Citation106 F.Supp.2d 81
PartiesPENOBSCOT NATION and Passamaquoddy Tribe, Plaintiffs, v. GEORGIA-PACIFIC CORPORATION, Great Northern Paper, Inc. and Champion International Corporation, Defendants. and State of Maine, Intervenor.
CourtU.S. District Court — District of Maine

Kaighn Smith, Jr., Melissa A. Hewey, Gregory W. Sample, Drummond, Woodsum & Macmahon, Portland, ME, for Penobscot Nation, Passamaquoddy Tribe, plaintiffs.

Catherine R. Connors, Matthew D. Manahan, Pierce, Atwood, Portland, ME, for Georgia-Pacific Corp., Great Northern Paper, Inc., Champion Intern. Corp., defendants.

William R. Stokes, Assistant Attorney General, Augusta, ME, for Maine, State of, intervenor-defendant.

ORDER ON DEFENDANTS' MOTION TO DISMISS

HORNBY, Chief Judge.

The plaintiff Indian tribes assert federal subject matter jurisdiction in this case on two bases: general federal question jurisdiction, 28 U.S.C.A. § 1331 (West 1993), and the Indian jurisdictional statute added in 1966, 28 U.S.C.A. § 1362 (West 1993). I conclude that neither will support this federal lawsuit.

BACKGROUND

Three paper companies (the defendants) threatened to sue the Penobscot Nation and Passamaquoddy Tribe1 in state court to compel them to turn over certain documents under the Maine Freedom of Access Act. After the Tribes received notice from the paper companies but before the paper companies could get to state court under the statutorily required waiting period, the Tribes filed this federal lawsuit against them seeking an injunction against any state court lawsuit and a declaratory judgment that the Maine Freedom of Access Act violates "their federal right to be free of such state regulation." Compl. ¶ 10. The Tribes rely in part upon the Maine Indian Claims Settlement Act of 1980, 25 U.S.C.A. § 1721 et seq. (West 1983 & Supp.2000). The paper companies have moved to dismiss for lack of federal subject matter jurisdiction.

ANALYSIS
A. Section 1331

The general federal question jurisdiction statute gives federal district courts original jurisdiction of "all civil actions arising under the Constitution, laws, or treaties of the United States." 28 U.S.C.A. § 1331. "Arising under" has been narrowly interpreted: when a plaintiff has a claim created by state law and a defendant has a federal defense, the Supreme Court has made clear that the lawsuit does not "arise under" federal law and that there is no general federal question jurisdiction. See Franchise Tax Bd. of State of California v. Construction Laborers Vacation Trust, 463 U.S. 1, 9-12, 103 S.Ct. 2841, 77 L.Ed.2d 420 (1983).

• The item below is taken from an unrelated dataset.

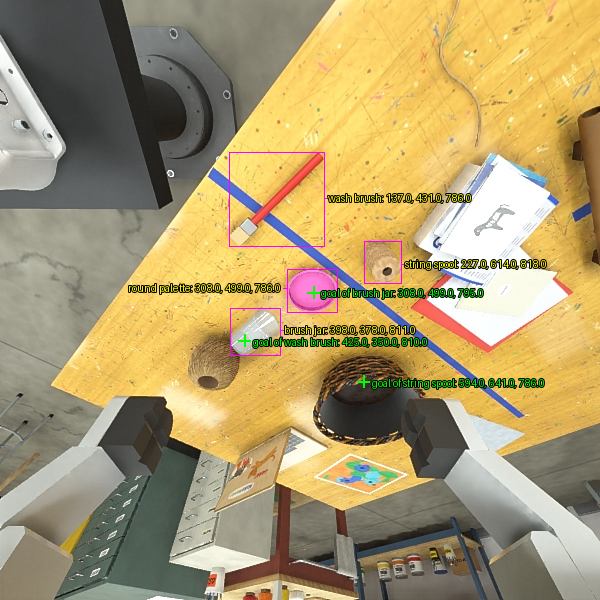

This has come to be known as the "well-pleaded complaint rule," "the basic principle marking the boundaries of the federal question jurisdiction of the federal district courts." Metropolitan Life Ins. Co. v. Taylor, 481 U.S. 58, 63, 107 S.Ct. 1542, 95 L.Ed.2d 55 (1987); see also American Nat. Red Cross v. S.G., 505 U.S. 247, 258, 112 S.Ct. 2465, 120 L.Ed.2d 201 (1992) ("The `well-pleaded complaint' rule applies only to statutory `arising under' cases....") (citations omitted). As a result, the plaintiff cannot file the case in federal court, see, e.g., Iowa Management & Consultants, Inc. v. Sac & Fox Tribe, 207 F.3d 488, 489 (8th Cir. 2000); TTEA v. Ysleta Del Sur Pueblo, 181 F.3d 676, 681 (5th Cir.1999), and the defendant cannot remove it to federal court, see Oklahoma Tax Com'n v. Graham, 489 U.S. 838, 840-41, 109 S.Ct. 1519, 103 L.Ed.2d 924 (1989) (per curiam).2

The answer is the same if the defendant acts first and brings a declaratory judgment action in federal court seeking a declaration that its federal defense trumps the plaintiff's state law claim. Although the defendant has thereby become the plaintiff and ostensibly has pleaded a claim that is federal, there still is no federal jurisdiction. Specifically, in 1983 the United States Supreme Court announced that a 1950 decision (Skelly Oil Co. v. Phillips Petroleum Co., 339 U.S. 667, 70 S.Ct. 876, 94 L.Ed. 1194) "has come to stand for the proposition that `if, but for the availability of the declaratory judgment procedure, the federal claim would arise only as a defense to a state created action, jurisdiction is lacking.'" Franchise Tax Bd., 463 U.S. at 16, 103 S.Ct. 2841; quoting 10A Charles A. Wright, Arthur R. Miller and Mary Kay Kane, Federal Practice and Procedure § 2767, at 744-45 (2d ed.1983). This statement made definitive what had been suggested in Public Service Commission v. Wycoff Co., 344 U.S. 237, 73 S.Ct. 236, 97 L.Ed. 291 (1952):

Where the complaint in an action for declaratory judgment seeks in essence to assert a defense to an impending or threatened state court action, it is the character of the threatened action, and not of the defense, which will determine whether there is federal-question jurisdiction in the District Court. If the cause of action, which the declaratory defendant threatens to assert, does not itself involve a claim under federal law, it is doubtful if a federal court may entertain an action for a declaratory judgment establishing a defense to that claim. This is dubious even though the declaratory complaint sets forth a claim of federal right, if that right is in reality in the nature of a defense to a threatened cause of action.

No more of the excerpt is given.